For NAR1, private companies generally file the annual return with company particulars. Public companies and guarantee companies have extra annual return requirements. It involves financial statements and auditor reports. But local private companies follow the 42-day anniversary-based annual return rule.

What Directors Should Prepare For Audit?

A smooth audit needs organised records. Directors should prepare bank statements, sales invoices, purchase invoices, payroll records, MPF records, contracts, loan agreements, fixed asset lists, inventory records, tax schedules, and board approvals.

The company should also explain unusual balances early. For example, a director’s current account with many payments may need proper support. Intercompany transactions should match both sides. 

Revenue should be tied to invoices, bank receipts, platform statements, or contracts. Good bookkeeping during the year makes the audit faster and usually reduces back-and-forth questions.

Conclusion

Hong Kong audit requirement private company rules should be planned as part of yearly compliance, not handled only during tax season. Active Hong Kong limited companies generally need audited financial statements, and reporting exemption does not remove that duty.

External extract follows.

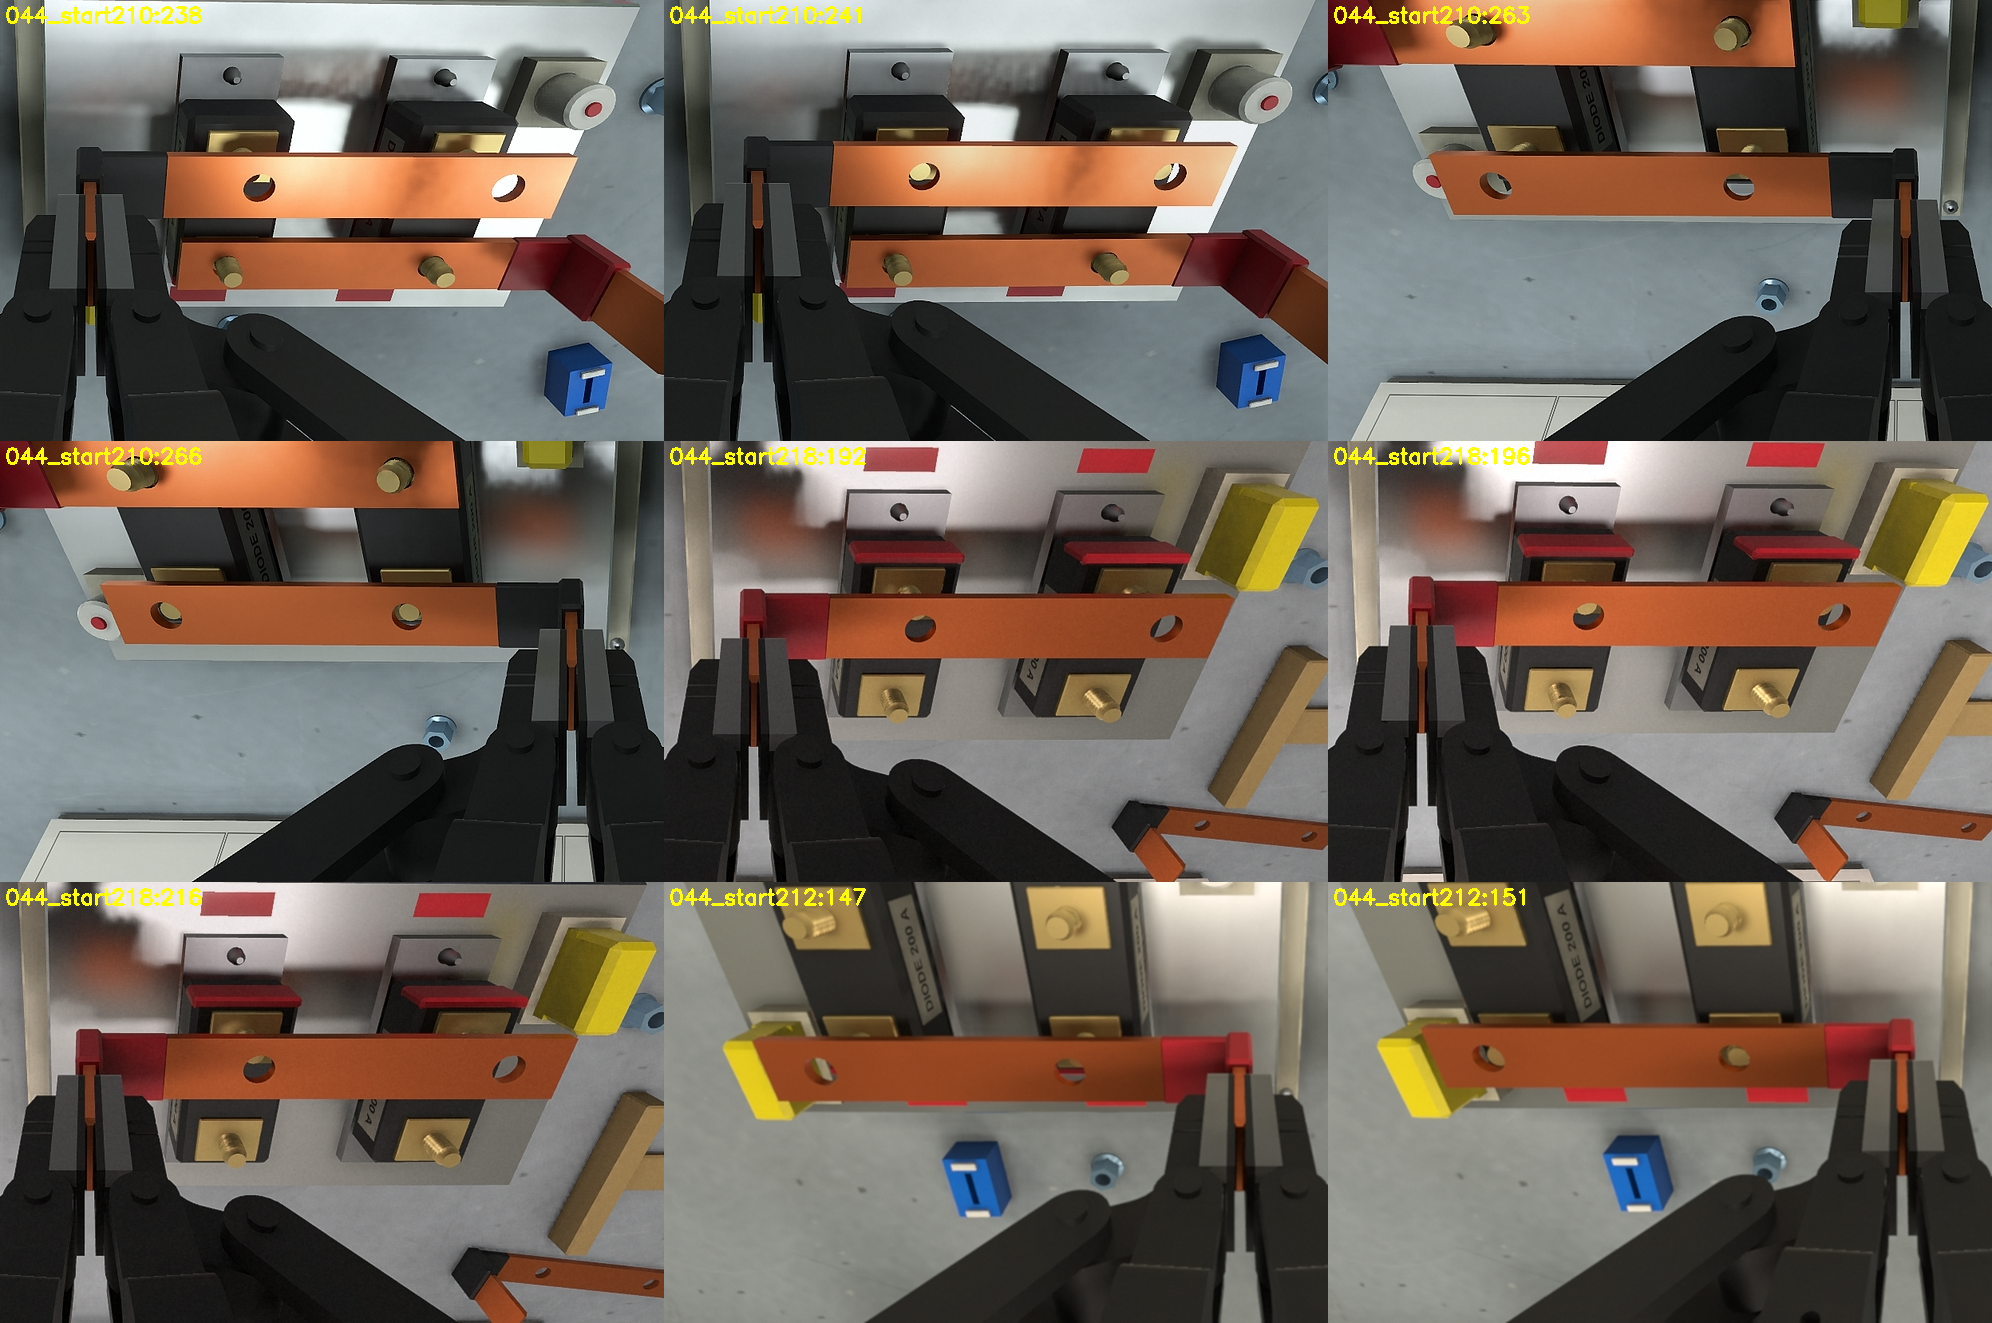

This becomes easier when bookkeeping, auditor appointment, tax schedules, and company records are reviewed together. Arnifi’s expert team helps companies build that setup so directors can stay audit-ready, reduce filing stress, and keep Hong Kong compliance clean for long-term growth.

FAQs

1. Do Private Companies In Hong Kong Need An Audit?

Yes. Companies Registry guidance states that financial statements must be audited for all companies, including those under reporting exemption, except dormant companies.

2. Is Reporting Exemption The Same As Audit Exemption?

No. Reporting exemption allows simplified financial and directors’ reports. It does not remove the audit requirement for active companies.

3. What Does Section 405 Require?

Section 405 requires the auditor to prepare a report for members on financial statements prepared by directors and laid, sent, circulated, published, or issued during the auditor’s term.

4. Who Can Be Appointed As Auditor In Hong Kong?

Only an eligible practice unit can be appointed as company auditor. Also, an auditor must be appointed for each financial year.